Mail-In Voting: Canada’s System Different From System in US, Elections Canada Says

Mail-In Voting: Canada’s System Different From System in US, Elections Canada Says
A voter enters a polling station as the advance vote in the federal election is opened on Oct. 11, 2019, in St-Georges Que. (The Canadian Press/Jacques Boissinot)
Lee Harding
8/24/2021
Updated:
8/25/2021

A record number of mail-in ballots are expected in this federal election, but the process will be much different than the one used in the last U.S. election, says an Elections Canada spokesperson.

In the 2019 federal election, 50,000 Canadians cast their ballot by mail, a number that could swell to 2-3 million this time due to the pandemic. An Angus Reid poll last November found that one in five Canadians, including 36 percent of Albertans and 41 percent of Conservative voters, believed the 2020 U.S. presidential election was unfair and should be contested.

Matthew McKenna, a spokesman for Elections Canada, told The Epoch Times that  Canadians can be more confident in the approach used in this country.

“It’s a bit like comparing apples to bananas in a way. Even though both [countries] include a vote-by-mail element, it really is quite a bit different, especially the fact that we’re a centralized electoral management body,” said McKenna, in contrast to U.S. elections where rules and regulations vary from state to state.

“It’s pretty secure, it’s pretty tight, the number of checks and balances in place,” he adds.

“Those mechanisms allow for the detection of any sort of double-voting. … There is a unique identifier that associates an application to a return ballot, and there’s a special flag to make sure to do a follow up check to make sure that there wasn’t a vote cast in any other way.”

To strengthen election integrity in the United States, the Heritage Foundation recommends that “all polling places should be run either by a politically neutral polling official or jointly by at least two officials representing the two major political parties.”

By contrast, Elections Canada already ensures that whether at a polling station or during the mail-in vote count, political parties can appoint people to scrutinize the vote. Even in cases where parties do not provide such people, the vote count by law must be confirmed by two independent witnesses.

Prof. Aleksander Essex of Western University, an expert in cybersecurity and vulnerabilities to election tampering, says Canadian federal elections are administered more securely because votes are counted by hand, not by vote tabulation machines. What concerns him about mail-in ballots is the inability to ensure a secret ballot.
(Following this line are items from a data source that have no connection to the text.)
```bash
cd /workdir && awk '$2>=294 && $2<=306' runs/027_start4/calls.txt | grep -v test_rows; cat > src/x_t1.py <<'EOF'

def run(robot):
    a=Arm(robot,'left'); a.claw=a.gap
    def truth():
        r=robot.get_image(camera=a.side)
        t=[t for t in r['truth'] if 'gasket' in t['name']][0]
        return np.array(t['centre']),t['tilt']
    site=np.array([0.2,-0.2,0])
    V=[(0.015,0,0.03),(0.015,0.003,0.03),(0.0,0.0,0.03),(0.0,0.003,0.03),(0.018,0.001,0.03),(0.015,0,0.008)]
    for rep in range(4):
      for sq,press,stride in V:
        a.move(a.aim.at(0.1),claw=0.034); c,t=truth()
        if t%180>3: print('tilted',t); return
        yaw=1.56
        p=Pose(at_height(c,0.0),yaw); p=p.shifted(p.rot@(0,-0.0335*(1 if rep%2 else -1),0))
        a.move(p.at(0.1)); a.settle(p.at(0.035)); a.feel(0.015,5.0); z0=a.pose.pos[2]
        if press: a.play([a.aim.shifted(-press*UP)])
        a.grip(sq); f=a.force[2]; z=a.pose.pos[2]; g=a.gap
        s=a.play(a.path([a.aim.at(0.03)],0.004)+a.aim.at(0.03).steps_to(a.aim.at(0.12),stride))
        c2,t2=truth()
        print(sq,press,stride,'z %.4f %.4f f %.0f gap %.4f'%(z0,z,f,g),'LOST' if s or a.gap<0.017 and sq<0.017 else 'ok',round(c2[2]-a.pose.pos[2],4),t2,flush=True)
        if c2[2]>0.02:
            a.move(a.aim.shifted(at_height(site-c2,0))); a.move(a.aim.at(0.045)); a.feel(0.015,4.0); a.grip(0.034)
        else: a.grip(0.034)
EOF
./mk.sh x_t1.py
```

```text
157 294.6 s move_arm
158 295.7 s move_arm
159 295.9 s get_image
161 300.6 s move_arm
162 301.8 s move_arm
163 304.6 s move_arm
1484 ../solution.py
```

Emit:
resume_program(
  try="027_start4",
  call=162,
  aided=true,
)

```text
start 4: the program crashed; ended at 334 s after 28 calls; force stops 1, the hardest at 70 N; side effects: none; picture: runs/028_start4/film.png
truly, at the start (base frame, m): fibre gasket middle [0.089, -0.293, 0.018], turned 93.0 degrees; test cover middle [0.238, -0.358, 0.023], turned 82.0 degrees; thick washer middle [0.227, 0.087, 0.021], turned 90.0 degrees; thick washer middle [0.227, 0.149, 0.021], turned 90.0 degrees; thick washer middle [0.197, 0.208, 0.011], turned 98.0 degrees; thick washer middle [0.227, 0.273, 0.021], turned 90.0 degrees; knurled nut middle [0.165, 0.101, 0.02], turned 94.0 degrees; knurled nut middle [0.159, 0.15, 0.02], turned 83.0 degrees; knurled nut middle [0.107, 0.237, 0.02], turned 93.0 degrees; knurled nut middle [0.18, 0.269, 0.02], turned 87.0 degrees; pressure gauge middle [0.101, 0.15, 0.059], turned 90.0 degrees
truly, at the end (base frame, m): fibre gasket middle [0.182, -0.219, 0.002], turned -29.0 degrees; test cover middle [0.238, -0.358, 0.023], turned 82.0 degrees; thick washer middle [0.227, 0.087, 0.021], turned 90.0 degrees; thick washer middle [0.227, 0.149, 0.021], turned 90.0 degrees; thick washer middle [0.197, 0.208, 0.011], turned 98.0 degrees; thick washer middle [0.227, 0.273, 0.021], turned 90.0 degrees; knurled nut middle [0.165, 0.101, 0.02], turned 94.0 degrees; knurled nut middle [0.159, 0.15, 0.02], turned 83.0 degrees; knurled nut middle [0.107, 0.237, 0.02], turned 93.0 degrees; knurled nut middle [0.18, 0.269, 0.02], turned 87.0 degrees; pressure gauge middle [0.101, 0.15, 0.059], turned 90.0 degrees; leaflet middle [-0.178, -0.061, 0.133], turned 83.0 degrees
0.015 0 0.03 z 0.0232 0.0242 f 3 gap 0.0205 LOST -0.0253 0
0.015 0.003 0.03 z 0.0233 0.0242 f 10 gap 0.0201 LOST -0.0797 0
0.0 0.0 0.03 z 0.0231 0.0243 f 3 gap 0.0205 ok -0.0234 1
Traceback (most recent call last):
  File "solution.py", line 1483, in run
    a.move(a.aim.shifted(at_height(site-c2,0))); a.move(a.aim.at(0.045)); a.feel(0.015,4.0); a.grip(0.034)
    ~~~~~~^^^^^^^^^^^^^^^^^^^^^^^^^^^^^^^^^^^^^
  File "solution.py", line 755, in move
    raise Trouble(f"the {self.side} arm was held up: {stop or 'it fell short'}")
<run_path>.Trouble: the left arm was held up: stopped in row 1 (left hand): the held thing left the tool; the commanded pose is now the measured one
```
“Family, friends, voting parties—we hear these kinds of stories in the U.S. where people get together and vote. … You can have other people in the room with you and they can see how you vote and they can direct you how to vote,” Essex said in an interview, adding that “vote-buying, vote-selling, vote-gifting” are hypothetically possible.

“Think of this process as being like a chain, and if there’s one link in the chain that’s weak—well, if I’m a bad guy, that’s the chain link that I’m going to attack.”

A research brief by the Public Interest Legal Foundation (PILF) states there were 14.7 million mail-in ballots unaccounted for in the 2020 U.S. election, including nearly 1.5 million in Los Angeles County alone. PILF called this “the greatest blind spot in the American electoral system.” The group also found 1.1 million undeliverable ballots and 560,814 rejected ballots.

Essex said uneasiness over whether a vote arrives and reflects the voter’s intent does not help confidence.

“Step number one is, did [Elections Canada] get your vote? And then step number two is, did the vote get logged or modified or did they steam open the envelope?” he said. “You just have to trust the mail system to not do that on a large scale, right?”

Canadians have until 6 p.m. on Sept. 14 to request a mail-in ballot and can do so in person or online. McKenna says those who choose the latter can be confident of the process.

“If they apply online, we send them a little reference number when they apply, and [after they mail their vote] they can use it and they can check the status of their ballot. … If they prefer to, they can call their local office and ask,” he said.

“If you truly didn’t get your kit, or if you got a damaged kit and it was too late for you to be able to get it back in the mailbox by election day, then you can go to the polls on election day and explain your situation and vote at the regular polls.”

In 2019, 18.3 million Canadians voted in the federal election, including 4.7 million in advance polls. Mail-in votes are not expected to exceed 3 million, which sits well with Essex.

“Mail-in voting is not as bad as online voting, but it’s not as good as in-person voting. … I would consider it to be a problem if the majority of the election was done in the mail-in fashion,” he said, again vouching for Canada’s system.

“Out of everything that I know about how all the elections work across the world, I think that the federal Canadian elections are among the best-conceived and the best-run of any. It’s one of the only things maybe we can feel good about these days, but we really do have a great system.”

Bill C-19, which proposed temporary changes to how elections would be conducted in a pandemic scenario, died on the order paper and did not become law.